Leaving politics aside, it's the everyday antisemitism which enrages me. You know, you're guest at a party, enjoying a conversation with a guy you consider as reasonable and simpatico - and then you hear "Did you know that there weren't any jews killed on 9/11" or "For sure, Donald Rumsfeld is a jew". This is so disgusting, and I'm not able to keep my opinions about this bottled up.

Re Corbyn: I believe a lot of social democrats here envy Labour for him, especially since Martin Schulz caused the SPD to crash and burn on the last federal state elections. Now, with Andrea Nahles and Heiko Maas, polls are turning out even worse for the SPD. If they drop below the right-wing AfD on the next federal elections, this could mean game over for the SPD after 150 years.

Best, Thomas

Mike C. said...

Thomas,

No, no, I insist... the origins of Israel/Palestine and the rest of it are *our* fault! Sykes-Picot, Balfour Declaration, the Protectorate... The conditions for a world-historical fuck-up were solidly in place long before Nazism. I'm sure we meant well...

But yes, real antisemitism is creepy and mystifying. I'm glad to say I have only rarely encountered it, unlike everyday racism, but even that seems to be on the decline (my pet theory is "football" -- the kind of person who might be inclined to racism is also the sort to worship some team which is these days probably made up of 80% non-white players...).

Mike

amolitor said...

It is perhaps worth noting that the pre-Christian jewish people kept a pretty detailed record of their history, which we know as The Old Testament. And my goodness, they were a difficult people. It may be that they were no more terrible than everyone else at that time, but they were certainly an awful bunch. Astonishingly, they wrote a great deal of it down and carefully preserved that record which the other semites in the area apparently were careful NOT to.

How this translates into modern attitudes to the modern jew I do not pretend to really understand. I will hazard a guess that these facts may be relevant.
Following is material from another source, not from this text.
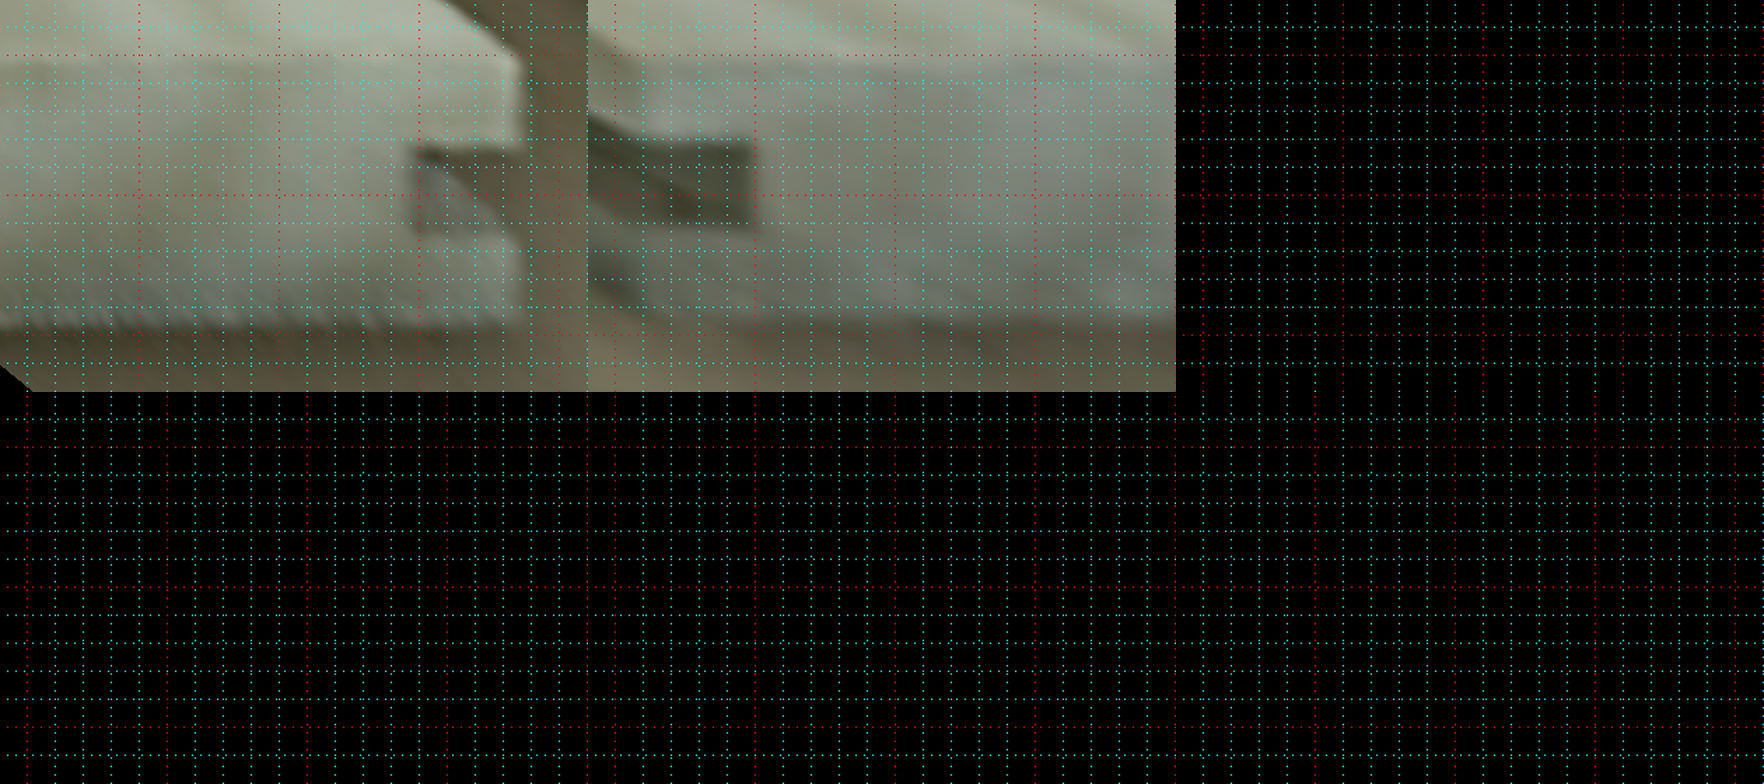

That a) jews tend to be good at things, as they as a culture value education and work b) people tend to hate people who are good at things and c) there is a conveniently available historical record of a people, also called jews but possibly not really related, who were turds.

That is at any rate the thumbnail sketch that I use to prop up my wobbly understanding of modern anti-semitism.

Mike C. said...

amolitor,

In the interests of balance, and at the risk of making unsupportable and racist generalisations, I should point out that Jews are also famously quite bad at things (sport comes to mind) and that the Old Testament may well have been intended in the spirit of the equally famous Jewish self-deprecating humour, but has lost its edge of hilarity over the centuries. Job, for one, always makes me laugh, anyway.